Em Camaçari (BA), cidade de 293 mil habitantes da Grande Salvador, o anúncio do fechamento da fábrica foi um baque não só para os seus funcionários, como para toda uma cadeia de serviços que gira em torno do Complexo Ford.

Como em Taubaté, funcionários afirmam que o sentimento é de traição, pois vinham abrindo mão nos últimos anos de benefícios e reajustes salariais, sob a justificativa de manter a fábrica na Bahia. Desde 2019 a Ford vem realizando PDVs na fábrica baiana.

“Nos sentimos traídos. Você dá uma vida dentro da empresa e agora recebe essa notícia?”, afirma o inspetor de qualidade Edson Pereira, 51 anos, que trabalha na Ford há 18 anos.

Casado e pai de dois filhos, Edson tenta assimilar a notícia para começar a fazer planos. “Ficamos à deriva. De cara, eu não tenho planos ainda. Penso um dia em empreender, mas em um país em que o próprio presidente não passa segurança para os investidores, para as pessoas comuns fica mais difícil ainda”, declara.

Celso Ricardo Moreira, 42 anos, diz que não havia um momento pior para o encerramento das atividades.
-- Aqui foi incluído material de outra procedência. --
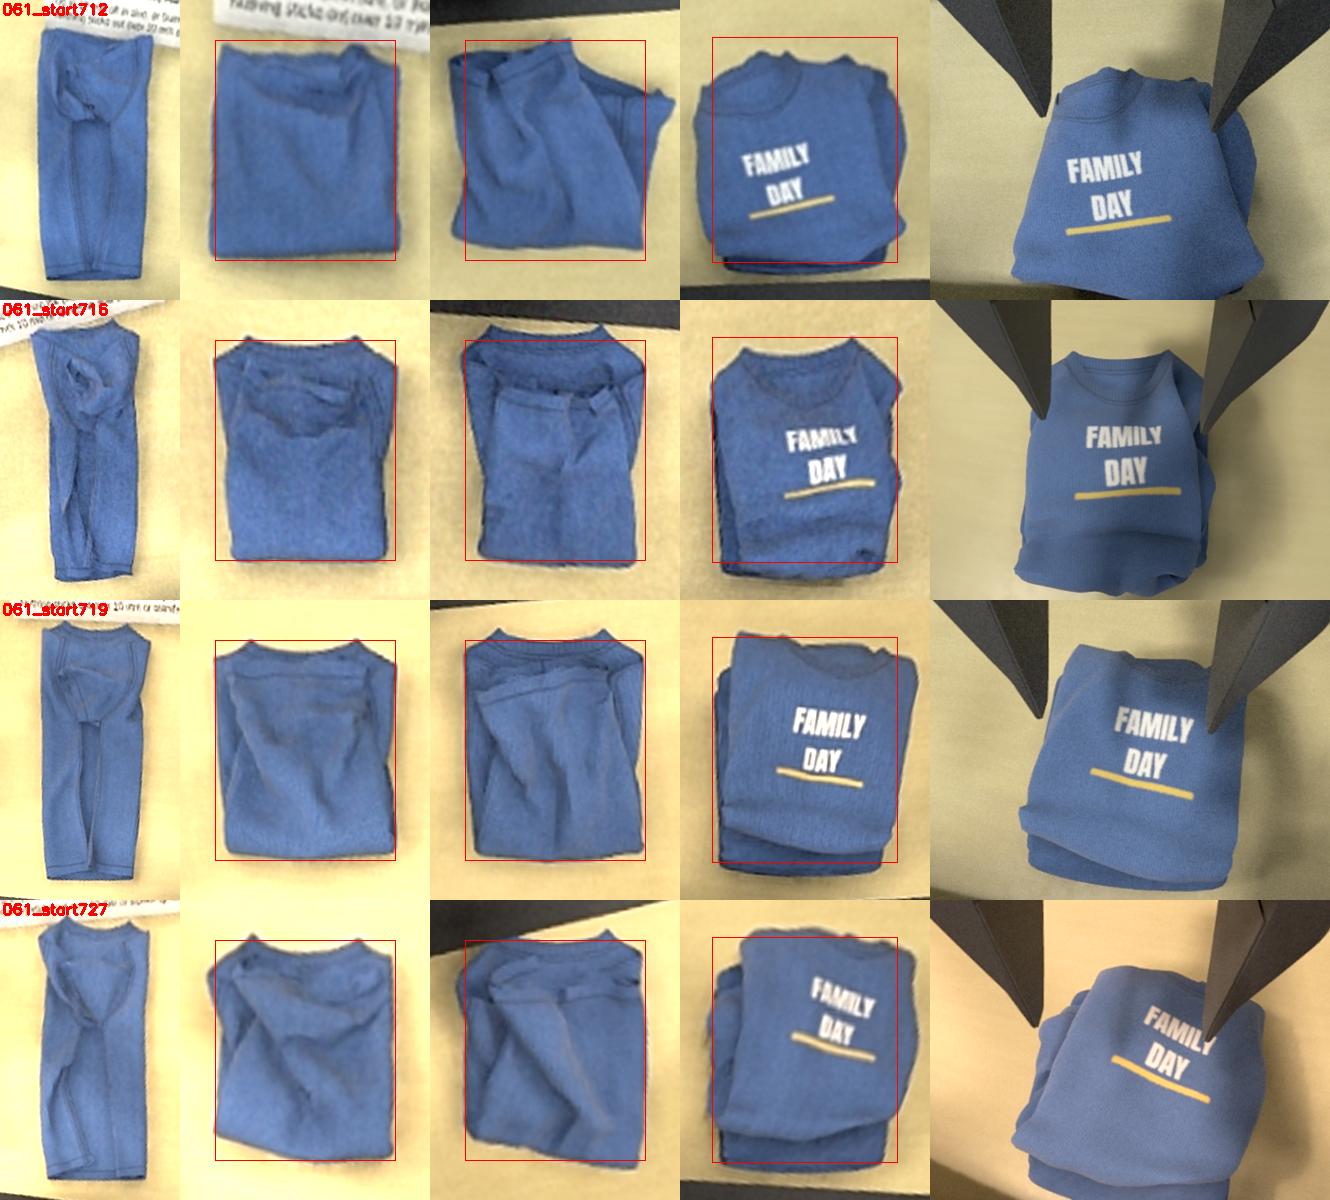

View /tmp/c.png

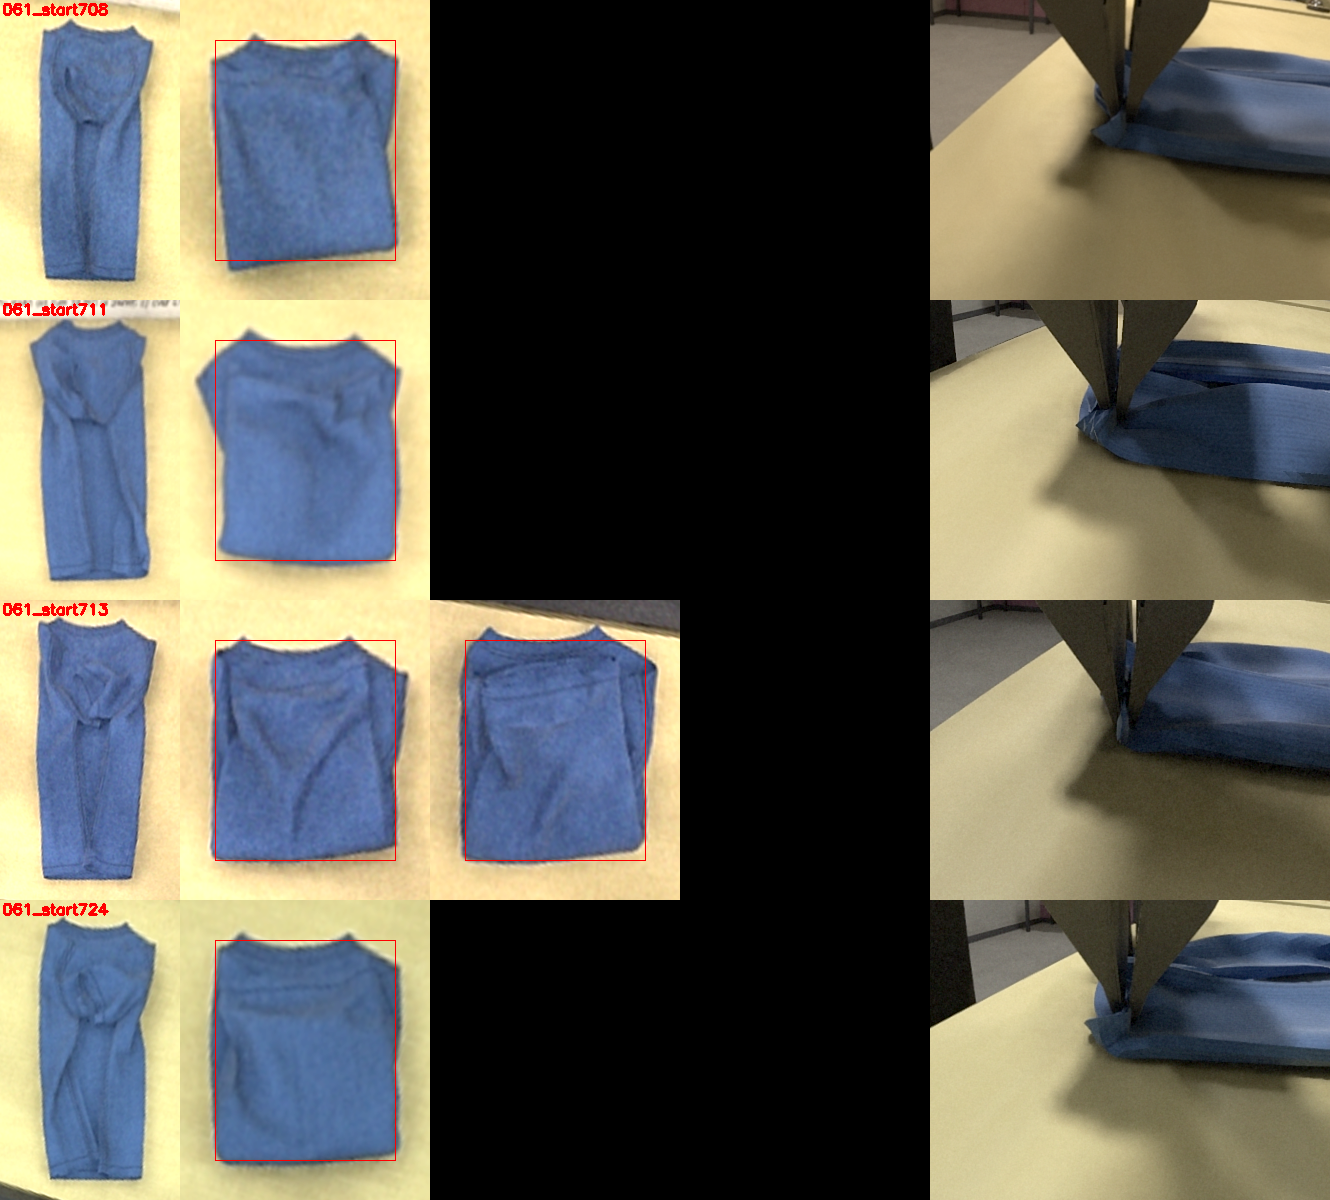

Ele entrou na Ford há 15 anos na função de operador no setor de pintura e chegou ao cargo de inspetor de qualidade.

“O impacto econômico para cada trabalhador será muito grande. A gente sabe que haverá um colapso no sistema de saúde e educação em Camaçari, com os trabalhadores sem plano de saúde e sem poder pagar escola para os filhos”, afirma.

Há 20 anos, quando se instalou na Bahia, as vagas na Ford eram uma espécie de sonho de consumo dos trabalhadores da região. Charles Alencar, 48, pediu demissão de uma indústria do Polo Petroquímico de Camaçari para ocupar uma vaga na montadora.

Na época com 28 anos, ele fez um curso no Senai e conseguiu um posto na linha de montagem da fábrica.
“Com esse fechamento, a sensação é de terra arrasada”, lamenta Charles.

Segundo a Ford, são 4.059 empregos diretos na fábrica da cidade. Alguns postos serão preservados no Centro de Desenvolvimento de Produto, mas a empresa não informou a quantidade.

O Sindicato dos Metalúrgicos de Camaçari estima que o fechamento da fábrica da Ford e de suas sistemistas podem impactar até 60 mil empregos indiretos.

É o caso de Cândido Alencar, 46 anos, que presta serviço de transporte de passageiros a uma empresa multinacional terceirizada da Ford.

“Parou a Ford, pararam as outras empresas parceiras. Complicou para todo mundo. Está parecendo feriado em Camaçari. Está todo mundo tentando digerir a notícia”, relata.

A Ford não quis se manifestar em relação às queixas dos empregados e informou que os sindicatos foram comunicados na segunda-feira (11) para iniciar as negociações. O Sindicato dos Metalúrgicos informou que vai lutar por uma indenização justa para os trabalhadores.

De acordo com a montadora, na cidade, onde são produzidos os modelos Ka e EcoSport, o encerramento das atividades será imediato.